Митино лицо встало передо мною так же ясно, как взорванный собор. Над верхней губой, шевельнувшейся мне навстречу, проступал, как испарина, смертельный страх. Все, окружавшее меня наяву, дрожало неверным контуром, словно земные пласты, сдавленные сегодняшними похоронами, действительно стронулись с места. Мгновенно, отметая прочь все постороннее, я поняла: случилась беда. Наверное, я что-то сказала вслух, потому что мужчина, сидевший рядом со мной, обернулся удивленно: «Что вы сказали?» – он переспросил вежливо и предупредительно. «Нет, нет, извините…» – я думала о том, что нужно встать и идти. Бежать.
«Мне показалось, вы на что-то пожаловались», – мужчина продолжал настойчиво. «Я просто устала. Очень устала. Весь день – на ногах». У меня не было сил подняться. «Лучший способ отдохнуть – выйти на улицу босиком и так постоять, глядя в небо. Конечно, хорошо и холодное обливание, но не все решаются… А постоять, сейчас же еще тепло, правда?» – «Правда, – я сказала, стараясь скрыть раздражение, – сейчас приеду и пойду на улицу – стоять». – «Да-да, причем совсем недолго. Хватает пяти минут, чтобы слиться с мирозданием, почувствовать себя частицей общего, бесконечного…» Вдохновляющее чувство причастности к чему-то огромному и целому перехватывало его горло. Он смотрел на меня, доброжелательно улыбаясь, но в улыбке, как болотный огонек, скрытый под земляным слоем, тлела высокомерная уверенность в том, что он-то – избранник мироздания – сумел найти правильный выход.
«Конечно, – он продолжил, – вы можете возразить мне, что мироздание – штука довольно сложная, а я вам отвечу, что все-таки не настолько, чтобы нельзя было сопоставить со сложностью отдельного человека. На этом, собственно, и построены все мировые религии, поверьте мне, все без исключения». – «Да, – я кивнула. – Вот сейчас все и выяснится. Вы – нищий бродячий проповедник, основатель всеобъемлющего учения, новой вселенской церкви, и мне несказанно повезло?»

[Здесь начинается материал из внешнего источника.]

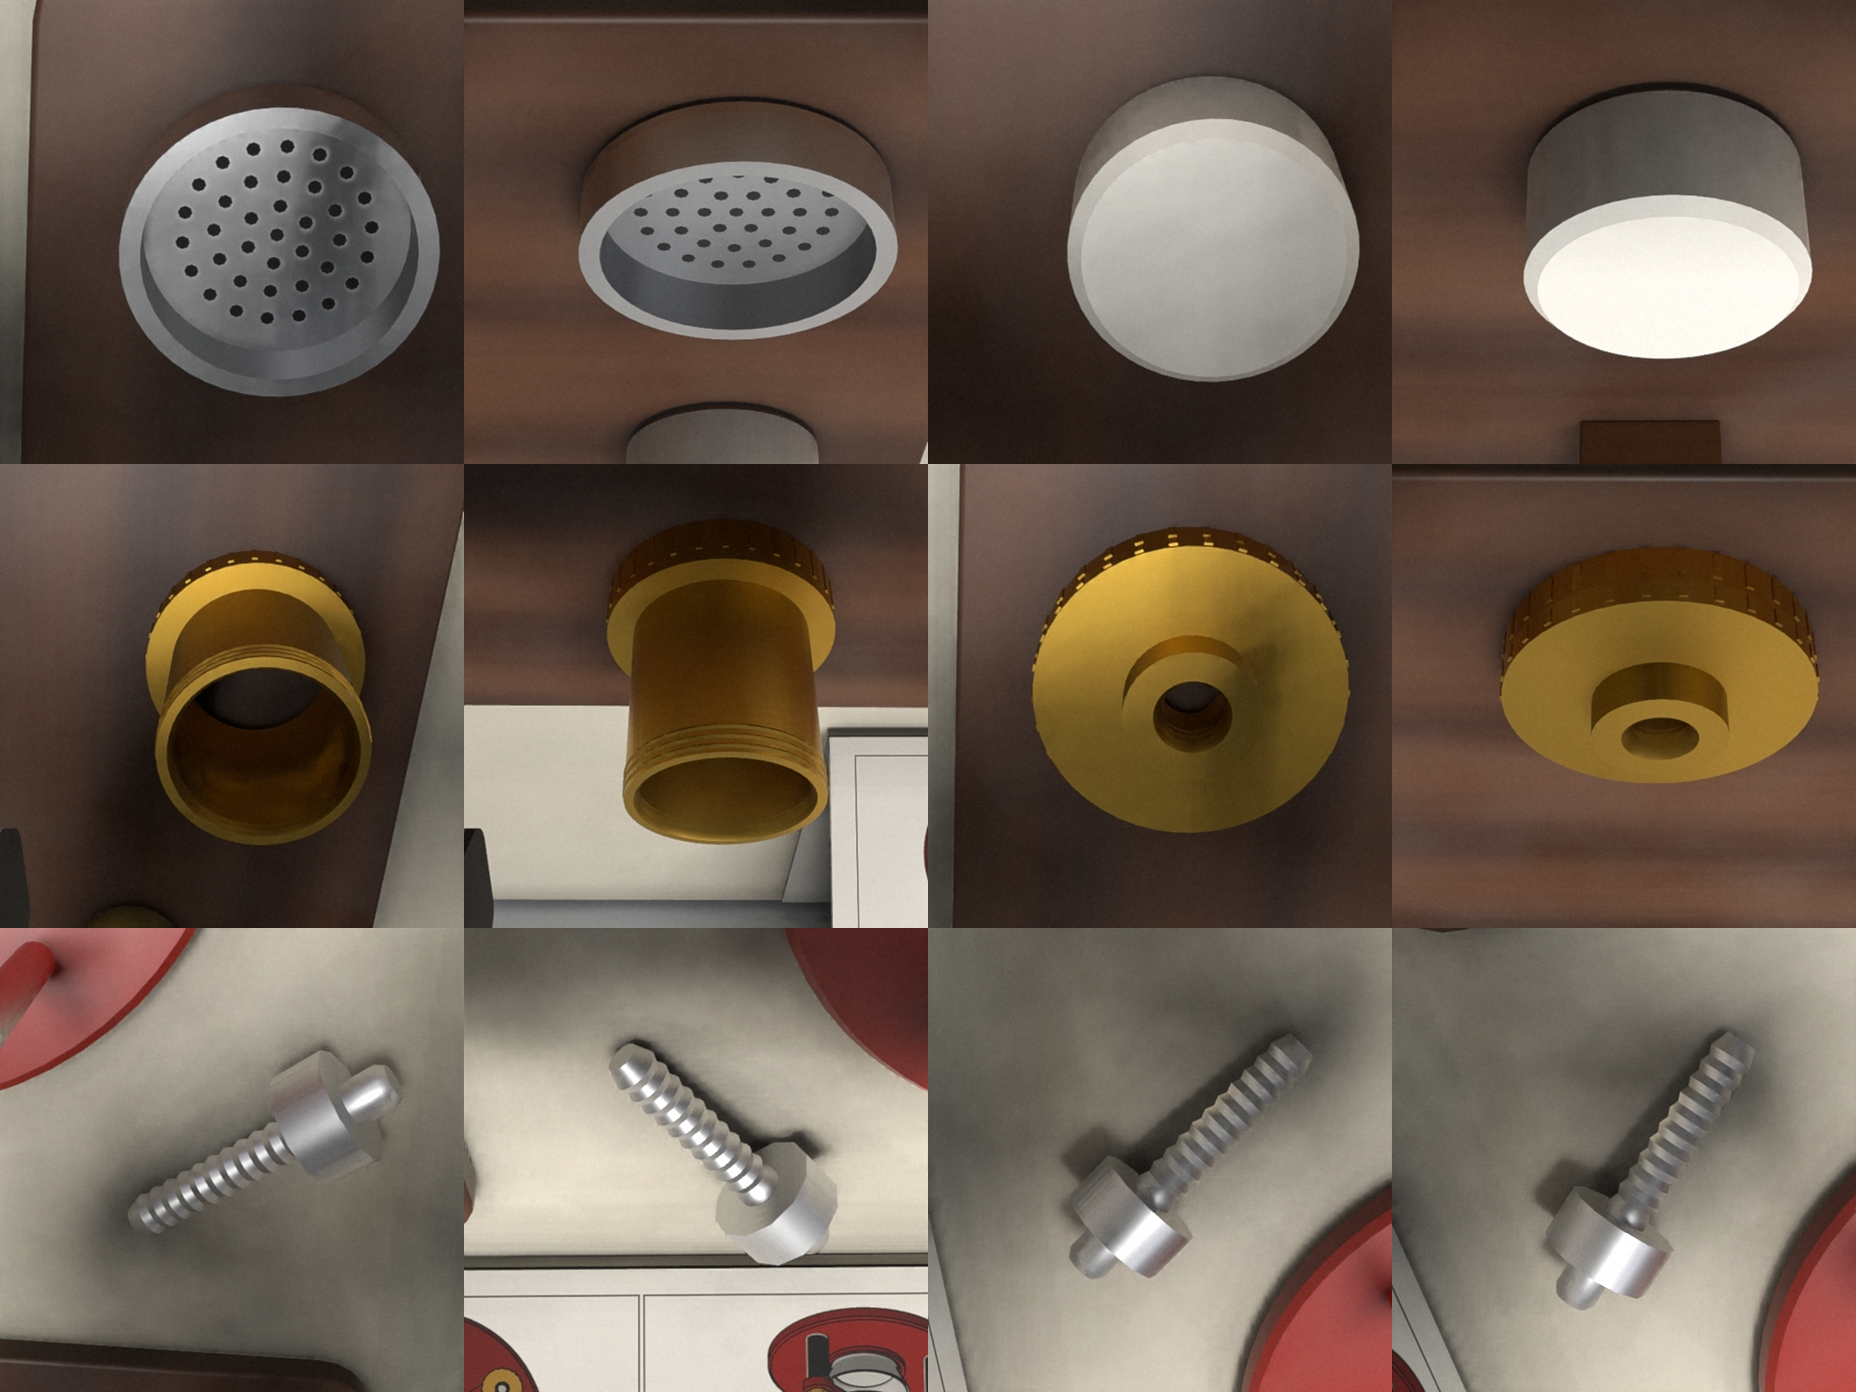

«Разве я говорил о церкви? Церковь относится к мирозданию как элемент к целому. И в этом смысле, именно в этом смысле, она ничем не отличается от любого другого учреждения…» – «Любого? Например, ГеПеУ?» – я цедила сквозь зубы. «В известном смысле… Там ведь – тоже люди, возможно, заблудшие души… Своя иерархия… Да, пожалуй, и КГБ». – «Лю-юди… Надо полагать, ваши сослуживцы?» – отметая последнюю осторожность, я осведомилась нежно. «Лично я к этой организации отношения не имею, что, впрочем, не мешает мне судить здраво».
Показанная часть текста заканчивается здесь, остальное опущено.